First Fully Privatized Prison Opens in Houston Under CCA Contract with Immigration and Naturalization Service

| Importance: 9/10 | Status: confirmed

Corrections Corporation of America (CCA) opens the first adult detention facility to be fully managed and run by a private corporation in the United States in over a century. After winning “the first contract ever to design, build, finance and operate a secure correctional facility” from the Immigration and Naturalization Service (INS), CCA faces an unrealistic 90-day deadline and converts the Olympic Motel on I-45 North in Houston into a makeshift detention center. On January 22, 1984, co-founder T. Don Hutto personally fingerprints the first 87 immigration detainees.
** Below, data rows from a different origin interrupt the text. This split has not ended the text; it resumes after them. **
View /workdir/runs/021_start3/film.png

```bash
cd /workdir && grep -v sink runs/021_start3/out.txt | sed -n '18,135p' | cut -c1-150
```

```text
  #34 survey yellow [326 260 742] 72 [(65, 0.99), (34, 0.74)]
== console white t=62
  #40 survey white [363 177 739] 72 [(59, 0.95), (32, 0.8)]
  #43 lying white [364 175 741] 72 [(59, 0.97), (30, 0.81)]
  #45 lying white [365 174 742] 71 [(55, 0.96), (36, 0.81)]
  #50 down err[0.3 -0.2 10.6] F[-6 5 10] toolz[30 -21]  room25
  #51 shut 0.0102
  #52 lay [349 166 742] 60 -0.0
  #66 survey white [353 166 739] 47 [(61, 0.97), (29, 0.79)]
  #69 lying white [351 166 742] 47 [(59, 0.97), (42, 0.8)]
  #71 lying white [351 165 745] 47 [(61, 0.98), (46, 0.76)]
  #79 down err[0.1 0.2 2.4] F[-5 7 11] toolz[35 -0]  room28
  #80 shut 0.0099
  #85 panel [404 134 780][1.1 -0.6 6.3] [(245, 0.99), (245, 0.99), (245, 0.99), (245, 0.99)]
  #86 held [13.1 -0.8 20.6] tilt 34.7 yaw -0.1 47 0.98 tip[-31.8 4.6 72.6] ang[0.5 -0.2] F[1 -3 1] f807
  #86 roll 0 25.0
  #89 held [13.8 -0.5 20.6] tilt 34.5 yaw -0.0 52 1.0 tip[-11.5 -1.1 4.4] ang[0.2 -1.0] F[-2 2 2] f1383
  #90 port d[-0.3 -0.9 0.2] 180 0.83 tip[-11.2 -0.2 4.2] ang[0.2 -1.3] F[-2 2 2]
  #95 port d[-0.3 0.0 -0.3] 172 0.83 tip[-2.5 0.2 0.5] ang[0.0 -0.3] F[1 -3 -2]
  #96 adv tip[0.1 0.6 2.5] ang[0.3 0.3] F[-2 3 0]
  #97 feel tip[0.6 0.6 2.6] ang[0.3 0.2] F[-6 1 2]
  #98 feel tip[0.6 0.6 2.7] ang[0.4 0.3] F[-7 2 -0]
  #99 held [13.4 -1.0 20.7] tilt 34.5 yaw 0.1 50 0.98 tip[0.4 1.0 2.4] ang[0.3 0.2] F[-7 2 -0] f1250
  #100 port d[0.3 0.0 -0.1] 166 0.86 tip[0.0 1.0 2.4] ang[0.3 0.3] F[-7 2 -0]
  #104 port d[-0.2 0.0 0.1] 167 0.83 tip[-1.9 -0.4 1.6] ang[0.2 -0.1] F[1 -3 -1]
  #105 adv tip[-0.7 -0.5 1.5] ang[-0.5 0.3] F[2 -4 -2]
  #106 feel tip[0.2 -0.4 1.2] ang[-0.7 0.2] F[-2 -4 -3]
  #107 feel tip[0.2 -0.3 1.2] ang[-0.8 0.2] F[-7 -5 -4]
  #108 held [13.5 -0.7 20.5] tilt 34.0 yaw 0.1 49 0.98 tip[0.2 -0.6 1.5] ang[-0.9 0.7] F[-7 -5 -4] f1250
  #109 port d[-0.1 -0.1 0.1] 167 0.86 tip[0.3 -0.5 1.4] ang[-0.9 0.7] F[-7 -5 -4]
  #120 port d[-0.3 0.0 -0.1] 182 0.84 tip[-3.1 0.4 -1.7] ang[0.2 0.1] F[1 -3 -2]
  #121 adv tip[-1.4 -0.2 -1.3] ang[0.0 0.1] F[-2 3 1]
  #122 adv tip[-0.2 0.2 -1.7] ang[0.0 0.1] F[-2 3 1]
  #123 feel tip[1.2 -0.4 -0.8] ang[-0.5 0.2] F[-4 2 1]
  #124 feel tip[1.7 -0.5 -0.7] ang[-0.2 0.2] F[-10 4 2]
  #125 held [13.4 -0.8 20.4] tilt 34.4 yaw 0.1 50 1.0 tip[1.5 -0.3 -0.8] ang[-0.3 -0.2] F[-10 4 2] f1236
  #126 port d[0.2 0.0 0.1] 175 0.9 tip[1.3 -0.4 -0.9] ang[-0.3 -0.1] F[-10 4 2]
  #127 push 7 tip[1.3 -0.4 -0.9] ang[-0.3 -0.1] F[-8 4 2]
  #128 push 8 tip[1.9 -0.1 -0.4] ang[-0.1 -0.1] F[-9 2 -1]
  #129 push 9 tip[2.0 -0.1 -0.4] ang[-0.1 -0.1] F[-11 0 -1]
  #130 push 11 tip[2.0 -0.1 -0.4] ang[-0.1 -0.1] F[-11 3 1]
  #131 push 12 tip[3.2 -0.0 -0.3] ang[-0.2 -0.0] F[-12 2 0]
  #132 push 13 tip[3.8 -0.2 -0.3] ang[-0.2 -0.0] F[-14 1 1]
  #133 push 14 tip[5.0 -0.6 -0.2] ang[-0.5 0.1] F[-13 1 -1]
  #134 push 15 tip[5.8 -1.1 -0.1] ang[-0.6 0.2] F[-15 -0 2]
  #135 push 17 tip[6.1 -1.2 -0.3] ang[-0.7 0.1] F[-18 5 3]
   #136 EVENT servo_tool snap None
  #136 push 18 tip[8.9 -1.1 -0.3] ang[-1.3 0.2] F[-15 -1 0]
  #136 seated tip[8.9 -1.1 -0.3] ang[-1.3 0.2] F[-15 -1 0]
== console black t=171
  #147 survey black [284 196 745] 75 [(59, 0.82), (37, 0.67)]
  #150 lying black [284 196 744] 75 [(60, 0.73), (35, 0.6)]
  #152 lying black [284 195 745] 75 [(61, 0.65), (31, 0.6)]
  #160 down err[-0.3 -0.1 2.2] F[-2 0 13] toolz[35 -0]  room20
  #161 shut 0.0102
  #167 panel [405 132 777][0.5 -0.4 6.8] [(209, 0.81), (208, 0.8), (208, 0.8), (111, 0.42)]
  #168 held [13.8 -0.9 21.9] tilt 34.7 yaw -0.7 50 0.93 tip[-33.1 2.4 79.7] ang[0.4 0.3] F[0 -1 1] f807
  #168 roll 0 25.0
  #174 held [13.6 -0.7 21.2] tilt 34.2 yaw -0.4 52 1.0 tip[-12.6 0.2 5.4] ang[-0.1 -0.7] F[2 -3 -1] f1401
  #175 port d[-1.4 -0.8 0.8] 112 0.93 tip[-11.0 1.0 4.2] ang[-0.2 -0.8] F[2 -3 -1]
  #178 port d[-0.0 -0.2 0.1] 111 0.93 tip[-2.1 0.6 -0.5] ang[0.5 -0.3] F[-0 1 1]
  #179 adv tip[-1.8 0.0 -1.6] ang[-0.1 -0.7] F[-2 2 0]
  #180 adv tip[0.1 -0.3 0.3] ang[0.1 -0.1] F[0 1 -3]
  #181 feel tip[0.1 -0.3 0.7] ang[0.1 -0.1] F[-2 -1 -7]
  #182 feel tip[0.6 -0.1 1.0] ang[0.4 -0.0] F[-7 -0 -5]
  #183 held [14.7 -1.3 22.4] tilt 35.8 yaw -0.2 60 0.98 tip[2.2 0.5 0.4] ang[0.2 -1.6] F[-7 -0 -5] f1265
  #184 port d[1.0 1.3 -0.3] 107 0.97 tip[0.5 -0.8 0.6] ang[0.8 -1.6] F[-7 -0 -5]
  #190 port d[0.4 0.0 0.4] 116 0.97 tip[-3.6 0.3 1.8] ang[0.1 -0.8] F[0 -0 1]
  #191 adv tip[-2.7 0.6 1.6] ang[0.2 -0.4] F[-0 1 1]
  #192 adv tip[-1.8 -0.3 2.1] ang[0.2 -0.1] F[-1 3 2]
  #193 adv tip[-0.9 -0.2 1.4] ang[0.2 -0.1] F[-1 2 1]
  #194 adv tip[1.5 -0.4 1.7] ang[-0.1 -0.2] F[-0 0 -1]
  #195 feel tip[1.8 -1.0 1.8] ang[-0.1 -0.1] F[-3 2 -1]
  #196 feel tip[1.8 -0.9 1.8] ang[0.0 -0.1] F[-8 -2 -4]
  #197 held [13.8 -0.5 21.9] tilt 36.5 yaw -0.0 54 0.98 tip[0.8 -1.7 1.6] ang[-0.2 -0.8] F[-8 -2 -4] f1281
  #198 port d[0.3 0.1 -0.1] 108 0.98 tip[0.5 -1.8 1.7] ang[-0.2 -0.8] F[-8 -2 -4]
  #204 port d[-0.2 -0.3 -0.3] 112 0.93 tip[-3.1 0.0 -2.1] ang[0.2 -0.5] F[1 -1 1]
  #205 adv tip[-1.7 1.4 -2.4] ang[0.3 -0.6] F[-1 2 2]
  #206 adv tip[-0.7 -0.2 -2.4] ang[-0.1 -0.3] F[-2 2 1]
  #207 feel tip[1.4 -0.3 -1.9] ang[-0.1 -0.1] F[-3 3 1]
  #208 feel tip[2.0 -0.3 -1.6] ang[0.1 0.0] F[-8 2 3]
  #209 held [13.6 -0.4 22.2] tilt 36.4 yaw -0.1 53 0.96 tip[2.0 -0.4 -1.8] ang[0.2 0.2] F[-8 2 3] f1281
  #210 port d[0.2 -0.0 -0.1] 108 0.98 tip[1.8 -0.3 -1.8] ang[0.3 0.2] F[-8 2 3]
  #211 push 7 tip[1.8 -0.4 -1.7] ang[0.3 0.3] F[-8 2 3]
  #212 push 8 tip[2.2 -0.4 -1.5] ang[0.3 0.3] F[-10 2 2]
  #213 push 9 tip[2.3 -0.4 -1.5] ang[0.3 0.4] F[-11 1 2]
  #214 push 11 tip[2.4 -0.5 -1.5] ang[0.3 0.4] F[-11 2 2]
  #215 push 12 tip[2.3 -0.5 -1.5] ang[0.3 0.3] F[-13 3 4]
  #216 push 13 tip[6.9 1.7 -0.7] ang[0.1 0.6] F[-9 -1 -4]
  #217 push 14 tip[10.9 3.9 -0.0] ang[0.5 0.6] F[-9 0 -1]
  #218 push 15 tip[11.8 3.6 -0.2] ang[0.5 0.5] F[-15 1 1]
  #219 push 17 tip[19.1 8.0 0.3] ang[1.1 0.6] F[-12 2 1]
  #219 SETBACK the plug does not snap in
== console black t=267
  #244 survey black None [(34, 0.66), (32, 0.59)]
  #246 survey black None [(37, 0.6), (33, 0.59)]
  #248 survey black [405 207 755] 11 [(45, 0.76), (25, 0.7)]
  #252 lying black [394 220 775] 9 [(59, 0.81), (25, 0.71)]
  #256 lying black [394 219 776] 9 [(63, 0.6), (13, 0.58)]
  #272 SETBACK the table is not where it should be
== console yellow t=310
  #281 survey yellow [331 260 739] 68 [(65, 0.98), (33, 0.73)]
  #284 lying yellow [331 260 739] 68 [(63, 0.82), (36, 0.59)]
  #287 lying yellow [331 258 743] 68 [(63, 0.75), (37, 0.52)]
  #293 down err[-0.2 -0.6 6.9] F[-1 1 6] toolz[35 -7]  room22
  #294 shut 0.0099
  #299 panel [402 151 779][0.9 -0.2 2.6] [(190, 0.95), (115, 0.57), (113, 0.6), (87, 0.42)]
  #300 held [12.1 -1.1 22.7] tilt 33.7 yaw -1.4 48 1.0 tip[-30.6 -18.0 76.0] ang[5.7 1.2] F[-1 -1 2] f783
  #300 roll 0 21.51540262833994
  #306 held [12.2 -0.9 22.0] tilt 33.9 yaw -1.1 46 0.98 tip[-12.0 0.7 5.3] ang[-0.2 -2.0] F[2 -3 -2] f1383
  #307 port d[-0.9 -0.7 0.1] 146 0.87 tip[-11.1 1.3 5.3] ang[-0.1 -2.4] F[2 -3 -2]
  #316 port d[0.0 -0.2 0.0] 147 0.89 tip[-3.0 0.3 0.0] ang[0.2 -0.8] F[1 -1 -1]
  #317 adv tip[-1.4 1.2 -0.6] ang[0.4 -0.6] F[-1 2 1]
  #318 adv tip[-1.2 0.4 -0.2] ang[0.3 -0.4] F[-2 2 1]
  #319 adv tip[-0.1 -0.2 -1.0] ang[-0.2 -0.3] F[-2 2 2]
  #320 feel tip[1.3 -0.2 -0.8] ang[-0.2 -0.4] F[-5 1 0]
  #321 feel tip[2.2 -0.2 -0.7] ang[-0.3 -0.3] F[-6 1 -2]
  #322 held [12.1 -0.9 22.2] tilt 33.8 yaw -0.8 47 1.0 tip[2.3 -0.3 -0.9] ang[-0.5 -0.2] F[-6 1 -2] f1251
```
CCA subsequently constructs a permanent Houston Processing Center—a $5 million, 350-bed facility that becomes the model for the entire private prison industry. The facility’s construction cost of $14,286 per bed establishes the economic framework for privatized immigration detention. This contract creates the template for privatizing government functions: corporations design, build, finance, and operate facilities while billing the government per bed, per day—a model that incentivizes maximum detention capacity and occupancy.

The Houston facility launches immigration detention as a major profit center, establishing a revenue stream that grows from CCA’s initial contract to representing 30% of CoreCivic’s revenue and 43% of GEO Group’s revenue by 2022. The success of this first facility demonstrates to Wall Street that human detention can be a scalable, profitable business model.